Intervention de Philippe Bas

Commission des lois constitutionnelles, de législation, du suffrage universel, du Règlement et d'administration générale — Réunion du 30 juillet 2018 à 10h35

Photo de Philippe BasPhilippe Bas, président :

Lorsque la question m'a été posée de savoir s'il convenait d'auditionner M. Benalla, j'ai considéré qu'à l'évidence cette audition pourrait être utile pour éclairer les conditions d'organisation et de fonctionnement de la sécurité du Président de la République et le rôle particulier que M. Benalla y a tenu. Elle pourrait également être utile pour apprécier l'adéquation des moyens dont il disposait pour exercer ses missions et pour mieux comprendre si, au-delà de sa participation à la protection rapprochée du Président de la République - fonction qu'il revendique comme ayant été une de ses attributions - M. Benalla prenait aussi place dans la hiérarchie des services de sécurité de la présidence de la République et jouait plus largement un rôle d'interface avec les services de sécurité du ministère de l'intérieur.

Cependant, il m'est apparu que deux principes rendaient cette audition difficile, au premier rang desquels celui de la séparation des pouvoirs, exigence fondamentale que nous passons nos journées à rappeler depuis le début de ces auditions, et dont nous sommes les gardiens en tant que membres de la commission des lois exerçant les pouvoirs d'une commission d'enquête. Nous ne pouvons pas prendre à la légère ce principe et nous ne devons pas enquêter sur des faits qui font l'objet de poursuites ou bien d'une information judiciaires.

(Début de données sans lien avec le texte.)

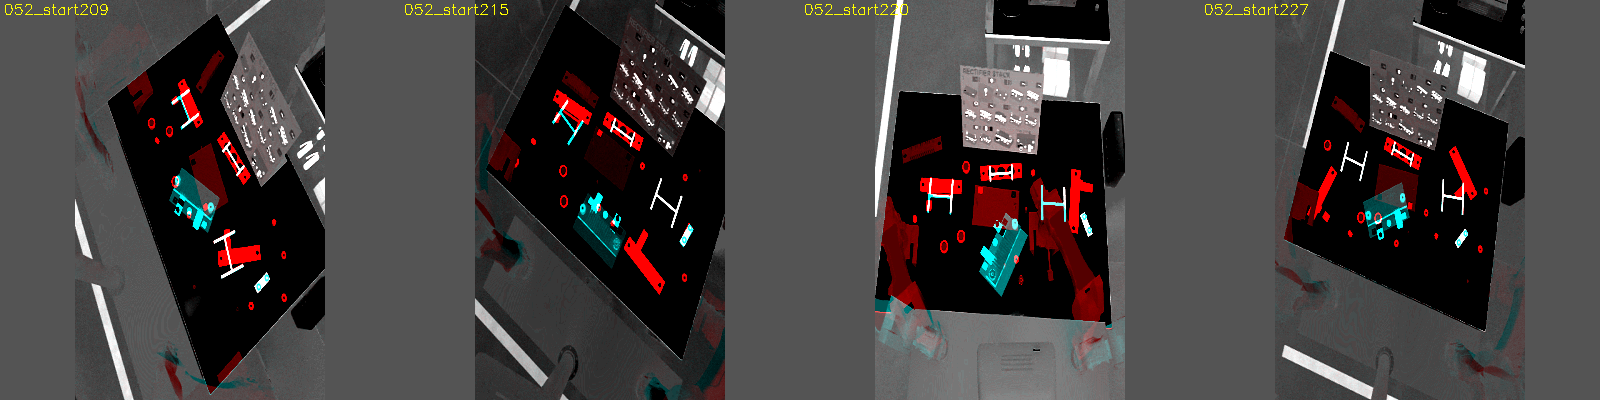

Il faut pourtant préciser, pour être parfaitement exact, que cet obstacle a déjà été levé dans le passé, par exemple en 1999, lorsque la commission d'enquête du Sénat sur les paillotes corses a auditionné le préfet Bonnet et plusieurs autres protagonistes. Elle avait toutefois pris de très grandes précautions, en auditionnant les intéressés à huis clos, en écartant toute question relative à des faits dont la justice était saisie et en ne rendant pas publics dans son rapport les éléments susceptibles d'intéresser la justice.

L'autre principe qui rend difficile l'audition de M. Benalla est celui du respect des droits de la défense. Il ne faudrait pas qu'une personne auditionnée s'exprimant sous serment devant la commission puisse être conduite à témoigner contre elle-même. Ce principe fondamental des droits de la défense est reconnu par le Conseil constitutionnel et par la Cour européenne des droits de l'homme. D'où ma décision initiale d'écarter cette audition, la semaine dernière.

À l'occasion d'un entretien dans un journal, après avoir livré sa propre version de ses fonctions, M. Benalla a fait savoir son « envie » - ce sont ses termes - d'être auditionné par notre commission, ajoutant qu'il avait « de quoi nous donner des explications ». Dès lors, dans le respect des principes essentiels que je viens de rappeler, auxquels nous ne devons jamais déroger, je m'entretiendrai de nouveau avec nos rapporteurs, et nous aurons une discussion interne à la commission, puis nous verrons à la rentrée ce qu'il convient de faire.

Nous entendons à présent M. Michel Lalande, préfet de la région Hauts-de-France et préfet du Nord, et M. Luc-Didier Mazoyer, inspecteur général de la police nationale et directeur départemental de la sécurité publique du Nord. Pourquoi avons-nous décidé de les entendre ? Tout simplement, parce qu'au vu de leur grande expérience de l'organisation des déplacements présidentiels, ils pourront nous expliquer très factuellement comment se sont déroulés les deux déplacements présidentiels qui ont eu lieu dans le département du Nord, l'an dernier. Même si M. le préfet n'a peut-être pas été directement en contact avec M. Benalla, car il oeuvre au sommet de la pyramide de l'État dans son département, il a sans doute pu recueillir quelques informations sur le rôle que celui-ci jouait lors des déplacements présidentiels. Il pourra nous dire comment M. Benalla s'est inscrit dans l'organisation de ces déplacements, ce qui correspond à la fonction officielle qui lui était attribuée selon ce qu'a rappelé le directeur de cabinet du Président de la République. Il pourra aussi nous éclairer sur la manière dont M. Benalla a oeuvré à la protection rapprochée du chef de l'État, fonction de fait qu'il revendique et que nous avons pu constater.

Nous aurons une audition de même nature, cet après-midi, avec M. le préfet de police des Bouches-du-Rhône.

Notre commission ayant été dotée des prérogatives d'une commission d'enquête, je dois vous demander de prêter serment. Un faux témoignage serait passible de cinq ans d'emprisonnement et de 75 000 euros d'amende.

Conformément à la procédure applicable aux commissions d'enquête, MM. Michel Lalande et Luc-Didier Mazoyer prêtent serment.